Ces derniers étés ont été parmi les plus chauds jamais enregistrés, que ce soit dans le monde mais aussi en Suisse.

La dernière décennie a été la plus chaude depuis le début des mesures météorologiques et les prochaines décennies seront encore plus chaudes.

En ville, l’énergie solaire est emmagasinée dans les matériaux des bâtiments et le bitume des routes et des parkings. L’énergie accumulée durant la journée est alors restituée dans l’atmosphère la nuit, créant le phénomène des « îlots de chaleur ». L’excès de chaleur, notamment nocturne, peut avoir de graves conséquences sur la santé.

En effet, avez-vous déjà vu les enfants dans leur cours d’école en pleine chaleur ? La chaleur qu’emmagasine et rejette le goudron fait que même sous les marronniers, la chaleur est trop forte et les enfants préfèrent aller se réfugier sur les abords de la cours, moins goudronnée. Ou même au bord du lac, où les platanes offrent une certaine ombre, n’avez-vous jamais remarqué qu’en pleine journée d’été, il est difficile de marcher tranquillement sur les quais sans souffrir de la chaleur ?

Ainsi, il devient urgent de rafraîchir nos espaces publics, afin de pouvoir continuer à les utiliser pendant les journées d’été.

Plusieurs mesures existent pour diminuer cet effet d’îlots de chaleur urbaine, telles que la végétalisation ou la perméabilisation des sols. Les arbres permettent d’augmenter l’ombre disponible, de rafraîchir et de purifier l’air, ou encore de contribuer au bien-être des habitants.

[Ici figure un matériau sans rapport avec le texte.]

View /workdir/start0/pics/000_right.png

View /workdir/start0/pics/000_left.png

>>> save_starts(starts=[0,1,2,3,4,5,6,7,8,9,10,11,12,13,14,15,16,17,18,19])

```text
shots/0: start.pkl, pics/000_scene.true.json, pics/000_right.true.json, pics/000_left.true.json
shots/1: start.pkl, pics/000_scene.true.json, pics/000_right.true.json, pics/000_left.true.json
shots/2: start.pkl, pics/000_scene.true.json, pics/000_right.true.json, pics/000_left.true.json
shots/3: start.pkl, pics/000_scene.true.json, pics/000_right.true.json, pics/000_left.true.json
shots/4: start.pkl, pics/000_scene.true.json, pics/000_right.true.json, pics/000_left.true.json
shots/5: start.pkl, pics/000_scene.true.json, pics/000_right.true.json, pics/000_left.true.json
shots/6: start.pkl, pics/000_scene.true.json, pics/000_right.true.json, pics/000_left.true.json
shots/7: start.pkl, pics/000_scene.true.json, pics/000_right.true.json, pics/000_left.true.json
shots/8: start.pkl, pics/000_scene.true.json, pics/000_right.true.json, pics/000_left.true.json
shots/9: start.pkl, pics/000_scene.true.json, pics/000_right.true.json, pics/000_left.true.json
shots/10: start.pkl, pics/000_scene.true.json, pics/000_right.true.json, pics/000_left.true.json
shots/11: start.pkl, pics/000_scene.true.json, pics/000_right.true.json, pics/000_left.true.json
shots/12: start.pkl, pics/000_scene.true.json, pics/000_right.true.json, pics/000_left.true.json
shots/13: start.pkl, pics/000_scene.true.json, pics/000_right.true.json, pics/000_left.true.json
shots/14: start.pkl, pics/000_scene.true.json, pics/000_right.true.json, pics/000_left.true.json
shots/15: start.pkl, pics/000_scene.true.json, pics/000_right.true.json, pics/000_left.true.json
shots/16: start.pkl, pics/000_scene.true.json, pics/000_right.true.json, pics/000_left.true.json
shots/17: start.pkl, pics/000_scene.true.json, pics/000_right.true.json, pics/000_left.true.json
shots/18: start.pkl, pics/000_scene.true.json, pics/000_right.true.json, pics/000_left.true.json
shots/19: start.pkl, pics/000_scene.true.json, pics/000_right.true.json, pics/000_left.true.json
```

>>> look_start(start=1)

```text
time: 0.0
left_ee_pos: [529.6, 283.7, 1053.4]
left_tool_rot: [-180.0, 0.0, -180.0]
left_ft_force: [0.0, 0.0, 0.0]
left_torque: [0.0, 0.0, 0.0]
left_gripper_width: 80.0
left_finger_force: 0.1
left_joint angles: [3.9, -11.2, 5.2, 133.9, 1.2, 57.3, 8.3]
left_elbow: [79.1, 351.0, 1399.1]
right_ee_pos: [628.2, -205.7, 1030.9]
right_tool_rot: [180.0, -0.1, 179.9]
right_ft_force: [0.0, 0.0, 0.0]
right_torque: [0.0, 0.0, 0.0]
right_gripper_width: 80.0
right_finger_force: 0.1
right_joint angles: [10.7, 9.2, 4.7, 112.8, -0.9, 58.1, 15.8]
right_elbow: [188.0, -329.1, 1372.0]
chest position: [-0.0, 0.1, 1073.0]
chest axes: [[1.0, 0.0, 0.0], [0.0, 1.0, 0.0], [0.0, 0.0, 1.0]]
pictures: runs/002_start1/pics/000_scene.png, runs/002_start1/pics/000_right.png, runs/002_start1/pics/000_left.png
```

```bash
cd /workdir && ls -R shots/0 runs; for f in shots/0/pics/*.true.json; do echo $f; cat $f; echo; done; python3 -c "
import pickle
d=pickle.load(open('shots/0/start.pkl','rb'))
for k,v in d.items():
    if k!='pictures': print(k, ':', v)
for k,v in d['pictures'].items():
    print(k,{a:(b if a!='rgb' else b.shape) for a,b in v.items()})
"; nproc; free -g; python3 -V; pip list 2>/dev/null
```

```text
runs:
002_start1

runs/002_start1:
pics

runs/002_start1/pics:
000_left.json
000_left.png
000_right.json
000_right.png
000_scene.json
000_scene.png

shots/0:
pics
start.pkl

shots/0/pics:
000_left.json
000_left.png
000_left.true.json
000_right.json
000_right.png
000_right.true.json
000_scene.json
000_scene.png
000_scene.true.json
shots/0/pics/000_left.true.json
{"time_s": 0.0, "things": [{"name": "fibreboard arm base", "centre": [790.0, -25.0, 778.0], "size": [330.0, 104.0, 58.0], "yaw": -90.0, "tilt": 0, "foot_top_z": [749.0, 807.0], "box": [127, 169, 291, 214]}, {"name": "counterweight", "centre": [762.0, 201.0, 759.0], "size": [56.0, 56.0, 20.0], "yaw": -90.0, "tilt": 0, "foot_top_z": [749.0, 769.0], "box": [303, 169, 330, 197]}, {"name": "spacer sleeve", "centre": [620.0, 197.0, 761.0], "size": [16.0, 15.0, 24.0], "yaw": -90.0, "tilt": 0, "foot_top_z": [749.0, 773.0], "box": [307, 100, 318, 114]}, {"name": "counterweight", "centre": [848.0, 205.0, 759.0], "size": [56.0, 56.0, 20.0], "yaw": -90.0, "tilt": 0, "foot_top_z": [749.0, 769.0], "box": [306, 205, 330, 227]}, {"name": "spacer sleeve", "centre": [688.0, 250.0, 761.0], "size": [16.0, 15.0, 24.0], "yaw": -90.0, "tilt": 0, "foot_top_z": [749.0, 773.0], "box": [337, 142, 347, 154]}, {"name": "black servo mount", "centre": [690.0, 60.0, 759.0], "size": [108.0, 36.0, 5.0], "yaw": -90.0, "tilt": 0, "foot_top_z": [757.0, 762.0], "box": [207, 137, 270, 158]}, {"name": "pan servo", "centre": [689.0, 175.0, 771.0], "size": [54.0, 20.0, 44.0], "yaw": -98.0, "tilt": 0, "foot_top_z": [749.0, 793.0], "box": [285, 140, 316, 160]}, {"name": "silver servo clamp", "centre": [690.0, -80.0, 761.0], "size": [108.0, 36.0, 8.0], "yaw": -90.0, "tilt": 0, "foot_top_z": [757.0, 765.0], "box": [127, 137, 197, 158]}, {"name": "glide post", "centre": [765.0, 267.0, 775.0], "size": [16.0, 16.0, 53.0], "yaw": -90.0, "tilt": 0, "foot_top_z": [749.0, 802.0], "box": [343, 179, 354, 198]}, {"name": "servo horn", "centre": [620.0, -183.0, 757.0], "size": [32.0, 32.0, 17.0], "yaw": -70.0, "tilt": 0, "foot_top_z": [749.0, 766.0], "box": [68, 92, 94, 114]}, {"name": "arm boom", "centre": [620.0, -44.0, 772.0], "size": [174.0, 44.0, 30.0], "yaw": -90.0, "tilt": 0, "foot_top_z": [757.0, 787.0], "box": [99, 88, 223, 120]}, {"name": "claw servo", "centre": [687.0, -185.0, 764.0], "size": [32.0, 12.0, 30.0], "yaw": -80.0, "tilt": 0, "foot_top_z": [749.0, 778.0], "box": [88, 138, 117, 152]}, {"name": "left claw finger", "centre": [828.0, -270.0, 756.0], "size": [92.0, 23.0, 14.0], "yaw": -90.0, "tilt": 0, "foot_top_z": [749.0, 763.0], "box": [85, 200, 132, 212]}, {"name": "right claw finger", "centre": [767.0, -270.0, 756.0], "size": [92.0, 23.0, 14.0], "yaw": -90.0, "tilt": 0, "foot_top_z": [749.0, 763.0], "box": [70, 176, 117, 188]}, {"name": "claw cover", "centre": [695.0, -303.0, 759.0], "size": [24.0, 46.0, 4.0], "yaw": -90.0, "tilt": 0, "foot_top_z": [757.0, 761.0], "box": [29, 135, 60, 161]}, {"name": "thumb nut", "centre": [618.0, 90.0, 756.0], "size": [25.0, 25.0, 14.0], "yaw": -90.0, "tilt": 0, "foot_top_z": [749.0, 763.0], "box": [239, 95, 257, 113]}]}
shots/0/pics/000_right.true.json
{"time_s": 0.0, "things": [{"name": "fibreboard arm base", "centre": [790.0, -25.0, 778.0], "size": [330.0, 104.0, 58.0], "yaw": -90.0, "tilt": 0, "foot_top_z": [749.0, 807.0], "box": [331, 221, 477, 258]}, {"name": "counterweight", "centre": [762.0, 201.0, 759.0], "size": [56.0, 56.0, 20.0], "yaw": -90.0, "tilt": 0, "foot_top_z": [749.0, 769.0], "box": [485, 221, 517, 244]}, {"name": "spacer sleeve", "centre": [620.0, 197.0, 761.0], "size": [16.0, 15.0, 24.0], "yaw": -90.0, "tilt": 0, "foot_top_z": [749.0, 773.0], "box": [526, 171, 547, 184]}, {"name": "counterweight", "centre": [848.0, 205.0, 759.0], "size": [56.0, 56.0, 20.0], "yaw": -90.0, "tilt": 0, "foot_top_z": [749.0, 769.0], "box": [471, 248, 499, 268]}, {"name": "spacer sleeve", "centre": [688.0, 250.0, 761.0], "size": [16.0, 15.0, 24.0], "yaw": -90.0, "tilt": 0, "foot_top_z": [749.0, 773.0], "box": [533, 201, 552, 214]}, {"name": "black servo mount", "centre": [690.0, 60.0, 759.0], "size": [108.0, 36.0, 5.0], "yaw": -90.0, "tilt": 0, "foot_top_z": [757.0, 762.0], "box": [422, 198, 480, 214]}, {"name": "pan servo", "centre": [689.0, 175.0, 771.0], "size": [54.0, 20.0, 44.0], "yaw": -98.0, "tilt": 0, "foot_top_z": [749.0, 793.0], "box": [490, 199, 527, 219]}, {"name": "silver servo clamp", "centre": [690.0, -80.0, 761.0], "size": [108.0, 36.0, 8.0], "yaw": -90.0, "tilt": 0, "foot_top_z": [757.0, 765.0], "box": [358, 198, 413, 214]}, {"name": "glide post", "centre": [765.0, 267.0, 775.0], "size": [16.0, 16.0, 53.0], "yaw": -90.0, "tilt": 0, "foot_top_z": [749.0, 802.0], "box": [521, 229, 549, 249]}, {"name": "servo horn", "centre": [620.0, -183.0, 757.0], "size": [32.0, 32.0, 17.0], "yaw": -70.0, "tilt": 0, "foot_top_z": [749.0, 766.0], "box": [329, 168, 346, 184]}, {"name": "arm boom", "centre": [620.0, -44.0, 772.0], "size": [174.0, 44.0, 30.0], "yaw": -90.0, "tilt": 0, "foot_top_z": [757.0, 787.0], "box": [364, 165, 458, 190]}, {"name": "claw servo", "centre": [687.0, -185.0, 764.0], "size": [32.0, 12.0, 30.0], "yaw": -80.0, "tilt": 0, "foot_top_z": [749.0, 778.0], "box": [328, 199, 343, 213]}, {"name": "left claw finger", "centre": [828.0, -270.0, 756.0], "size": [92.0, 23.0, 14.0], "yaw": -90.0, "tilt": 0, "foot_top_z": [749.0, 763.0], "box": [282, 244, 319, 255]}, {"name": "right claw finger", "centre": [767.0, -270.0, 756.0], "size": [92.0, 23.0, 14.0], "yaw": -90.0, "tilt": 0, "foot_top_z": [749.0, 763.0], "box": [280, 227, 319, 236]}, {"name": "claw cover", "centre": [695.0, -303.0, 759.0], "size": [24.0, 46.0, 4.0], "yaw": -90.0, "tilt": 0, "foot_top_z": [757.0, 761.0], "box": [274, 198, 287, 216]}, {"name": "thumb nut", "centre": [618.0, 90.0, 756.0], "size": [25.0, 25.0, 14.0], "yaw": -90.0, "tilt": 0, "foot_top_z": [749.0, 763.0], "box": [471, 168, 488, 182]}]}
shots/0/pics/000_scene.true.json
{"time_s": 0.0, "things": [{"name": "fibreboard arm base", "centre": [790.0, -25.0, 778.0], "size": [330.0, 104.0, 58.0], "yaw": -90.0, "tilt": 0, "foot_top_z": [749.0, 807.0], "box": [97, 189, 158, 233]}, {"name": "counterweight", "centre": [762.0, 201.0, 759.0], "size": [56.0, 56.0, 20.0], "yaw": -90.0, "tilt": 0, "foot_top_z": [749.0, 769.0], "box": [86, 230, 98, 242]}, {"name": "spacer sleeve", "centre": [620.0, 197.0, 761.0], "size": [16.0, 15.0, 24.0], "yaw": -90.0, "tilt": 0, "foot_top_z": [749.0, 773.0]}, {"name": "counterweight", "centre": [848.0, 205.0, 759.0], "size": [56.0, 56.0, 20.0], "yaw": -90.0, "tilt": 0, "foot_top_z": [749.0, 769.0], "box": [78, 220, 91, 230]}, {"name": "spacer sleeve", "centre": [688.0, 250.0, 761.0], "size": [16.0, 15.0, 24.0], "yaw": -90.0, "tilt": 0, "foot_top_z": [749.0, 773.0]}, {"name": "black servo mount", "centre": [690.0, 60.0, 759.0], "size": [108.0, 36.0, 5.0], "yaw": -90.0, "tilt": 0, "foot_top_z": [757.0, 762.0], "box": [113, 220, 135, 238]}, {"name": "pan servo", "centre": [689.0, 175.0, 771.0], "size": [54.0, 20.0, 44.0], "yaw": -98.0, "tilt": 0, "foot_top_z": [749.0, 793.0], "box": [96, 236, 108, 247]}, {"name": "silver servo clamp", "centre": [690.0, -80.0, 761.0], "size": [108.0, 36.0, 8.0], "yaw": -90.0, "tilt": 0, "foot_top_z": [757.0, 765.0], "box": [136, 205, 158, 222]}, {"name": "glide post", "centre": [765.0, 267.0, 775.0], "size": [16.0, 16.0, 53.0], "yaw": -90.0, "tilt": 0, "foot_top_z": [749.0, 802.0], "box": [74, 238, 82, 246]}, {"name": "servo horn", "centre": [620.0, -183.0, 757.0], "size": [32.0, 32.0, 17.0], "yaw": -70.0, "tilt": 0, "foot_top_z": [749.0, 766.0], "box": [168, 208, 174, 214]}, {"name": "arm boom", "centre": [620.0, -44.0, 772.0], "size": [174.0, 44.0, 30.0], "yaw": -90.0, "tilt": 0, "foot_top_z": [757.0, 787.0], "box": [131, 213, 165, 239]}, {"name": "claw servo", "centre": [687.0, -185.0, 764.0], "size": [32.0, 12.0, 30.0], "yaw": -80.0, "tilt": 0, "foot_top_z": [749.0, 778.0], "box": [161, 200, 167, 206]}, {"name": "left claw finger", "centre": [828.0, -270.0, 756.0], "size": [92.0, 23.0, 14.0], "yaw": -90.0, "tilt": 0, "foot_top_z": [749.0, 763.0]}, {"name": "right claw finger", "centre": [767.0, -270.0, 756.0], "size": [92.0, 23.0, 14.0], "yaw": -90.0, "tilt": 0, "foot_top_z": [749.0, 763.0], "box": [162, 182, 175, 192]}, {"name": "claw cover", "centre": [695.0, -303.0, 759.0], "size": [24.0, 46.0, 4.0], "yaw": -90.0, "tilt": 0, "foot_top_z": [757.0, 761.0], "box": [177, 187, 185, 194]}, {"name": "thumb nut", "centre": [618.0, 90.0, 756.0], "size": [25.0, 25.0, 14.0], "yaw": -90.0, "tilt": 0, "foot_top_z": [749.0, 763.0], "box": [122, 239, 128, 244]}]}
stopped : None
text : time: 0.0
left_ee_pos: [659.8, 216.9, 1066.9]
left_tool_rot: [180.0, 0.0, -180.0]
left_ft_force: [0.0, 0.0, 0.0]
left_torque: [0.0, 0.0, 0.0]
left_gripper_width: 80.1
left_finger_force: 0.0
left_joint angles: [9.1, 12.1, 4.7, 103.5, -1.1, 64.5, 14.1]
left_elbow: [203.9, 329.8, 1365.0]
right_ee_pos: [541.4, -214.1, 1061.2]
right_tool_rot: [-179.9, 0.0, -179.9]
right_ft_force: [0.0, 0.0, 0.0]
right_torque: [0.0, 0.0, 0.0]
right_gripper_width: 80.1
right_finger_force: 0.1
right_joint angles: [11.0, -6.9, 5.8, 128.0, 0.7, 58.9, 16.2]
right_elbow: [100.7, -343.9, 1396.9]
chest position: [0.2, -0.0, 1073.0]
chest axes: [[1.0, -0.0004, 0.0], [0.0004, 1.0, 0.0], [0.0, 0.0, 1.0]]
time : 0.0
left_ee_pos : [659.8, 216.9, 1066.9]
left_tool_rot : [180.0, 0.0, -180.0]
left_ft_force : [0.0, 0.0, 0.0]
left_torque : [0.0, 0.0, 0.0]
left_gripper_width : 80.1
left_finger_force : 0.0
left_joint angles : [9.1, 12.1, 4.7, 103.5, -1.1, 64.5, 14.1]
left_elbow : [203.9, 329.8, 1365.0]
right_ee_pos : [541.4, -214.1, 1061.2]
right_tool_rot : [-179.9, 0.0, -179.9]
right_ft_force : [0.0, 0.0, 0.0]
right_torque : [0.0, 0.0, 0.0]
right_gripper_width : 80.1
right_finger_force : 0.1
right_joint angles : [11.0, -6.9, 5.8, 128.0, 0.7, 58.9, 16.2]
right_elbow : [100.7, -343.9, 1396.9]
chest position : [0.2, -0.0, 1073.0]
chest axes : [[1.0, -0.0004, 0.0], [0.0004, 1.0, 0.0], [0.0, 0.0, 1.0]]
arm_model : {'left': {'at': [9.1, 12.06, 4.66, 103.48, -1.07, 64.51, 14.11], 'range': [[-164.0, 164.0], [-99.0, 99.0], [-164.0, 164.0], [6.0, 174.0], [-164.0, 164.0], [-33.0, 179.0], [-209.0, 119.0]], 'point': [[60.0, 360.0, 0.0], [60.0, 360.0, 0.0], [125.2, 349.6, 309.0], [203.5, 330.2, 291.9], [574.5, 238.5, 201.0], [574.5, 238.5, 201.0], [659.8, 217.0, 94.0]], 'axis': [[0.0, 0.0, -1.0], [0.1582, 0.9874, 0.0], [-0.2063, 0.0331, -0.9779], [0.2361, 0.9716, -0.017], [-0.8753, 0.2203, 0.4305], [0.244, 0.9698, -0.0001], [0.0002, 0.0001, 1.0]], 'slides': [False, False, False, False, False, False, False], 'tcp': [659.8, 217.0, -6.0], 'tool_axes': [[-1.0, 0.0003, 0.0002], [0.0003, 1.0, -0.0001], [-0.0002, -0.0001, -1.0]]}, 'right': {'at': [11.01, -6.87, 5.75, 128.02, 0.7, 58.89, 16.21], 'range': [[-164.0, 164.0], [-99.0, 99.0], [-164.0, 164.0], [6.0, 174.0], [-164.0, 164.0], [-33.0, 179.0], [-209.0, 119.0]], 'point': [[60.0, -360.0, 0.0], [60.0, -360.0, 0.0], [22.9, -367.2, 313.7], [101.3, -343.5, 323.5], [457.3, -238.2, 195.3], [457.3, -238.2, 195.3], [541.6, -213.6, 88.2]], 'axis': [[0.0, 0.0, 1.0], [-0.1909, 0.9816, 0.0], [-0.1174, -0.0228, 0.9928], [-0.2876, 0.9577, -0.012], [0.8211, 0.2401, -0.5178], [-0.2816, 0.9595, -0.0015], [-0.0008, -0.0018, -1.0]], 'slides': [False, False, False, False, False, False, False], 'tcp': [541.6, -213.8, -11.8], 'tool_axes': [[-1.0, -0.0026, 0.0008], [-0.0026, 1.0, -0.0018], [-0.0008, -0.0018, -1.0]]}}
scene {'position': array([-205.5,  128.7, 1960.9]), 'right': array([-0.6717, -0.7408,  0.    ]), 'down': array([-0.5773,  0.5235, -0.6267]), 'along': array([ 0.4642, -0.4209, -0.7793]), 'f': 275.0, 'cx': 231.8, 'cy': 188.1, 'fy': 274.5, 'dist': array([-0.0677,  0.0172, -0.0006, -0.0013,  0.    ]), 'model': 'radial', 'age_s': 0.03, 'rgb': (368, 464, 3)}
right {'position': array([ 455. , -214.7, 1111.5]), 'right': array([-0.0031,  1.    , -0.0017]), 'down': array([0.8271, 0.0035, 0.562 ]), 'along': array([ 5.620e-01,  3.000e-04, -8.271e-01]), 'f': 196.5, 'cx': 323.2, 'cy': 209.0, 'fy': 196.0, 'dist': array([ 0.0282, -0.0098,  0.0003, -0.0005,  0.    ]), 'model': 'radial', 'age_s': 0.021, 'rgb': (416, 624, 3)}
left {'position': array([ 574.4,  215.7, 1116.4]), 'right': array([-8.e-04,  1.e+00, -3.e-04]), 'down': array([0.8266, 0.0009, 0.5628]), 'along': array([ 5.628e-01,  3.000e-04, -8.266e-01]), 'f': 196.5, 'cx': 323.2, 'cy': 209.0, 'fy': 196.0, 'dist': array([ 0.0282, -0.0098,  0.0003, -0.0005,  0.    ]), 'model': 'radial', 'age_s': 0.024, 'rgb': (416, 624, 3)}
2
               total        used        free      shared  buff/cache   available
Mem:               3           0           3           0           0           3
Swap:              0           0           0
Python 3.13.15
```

Ainsi, j’aimerai poser à la municipalité les questions suivantes :

  1. A-t-elle déjà envisagé ou envisage-t-elle de mettre en place une stratégie pour diminuer la chaleur et en atténuer les effets des espaces publics urbains ?
  2. A-t-elle envisagé de prendre des mesures pour réduire la surface imperméable dans l’espace urbain, telles que le remplacement du goudron par un revêtement perméable ou semi-perméable quand cela était possible, notamment dans les espaces fréquentés par des personnes sensibles, tels que les cours d’écoles et les quais, ou encore l’utilisation de dalles alvéolées pour les places de stationnement ?
  3. A-t-elle envisagé une stratégie de végétalisation de l’espace urbain pour diminuer la chaleur urbaine ? Par exemple : a. de planter des arbres dans les espaces urbains sensibles, tels que les abords de la gare, les trottoirs très fréquentés ou encore les cours d’école ? b. de planter de la végétation basse au pied des arbres, afin d’accentuer encore leur effet rafraîchissant ? c. d’adapter la taille des arbres afin qu’ils offrent une ombre plus couvrante aux promeneurs ? d. de favoriser la végétalisation des façades et des toitures des bâtiments ?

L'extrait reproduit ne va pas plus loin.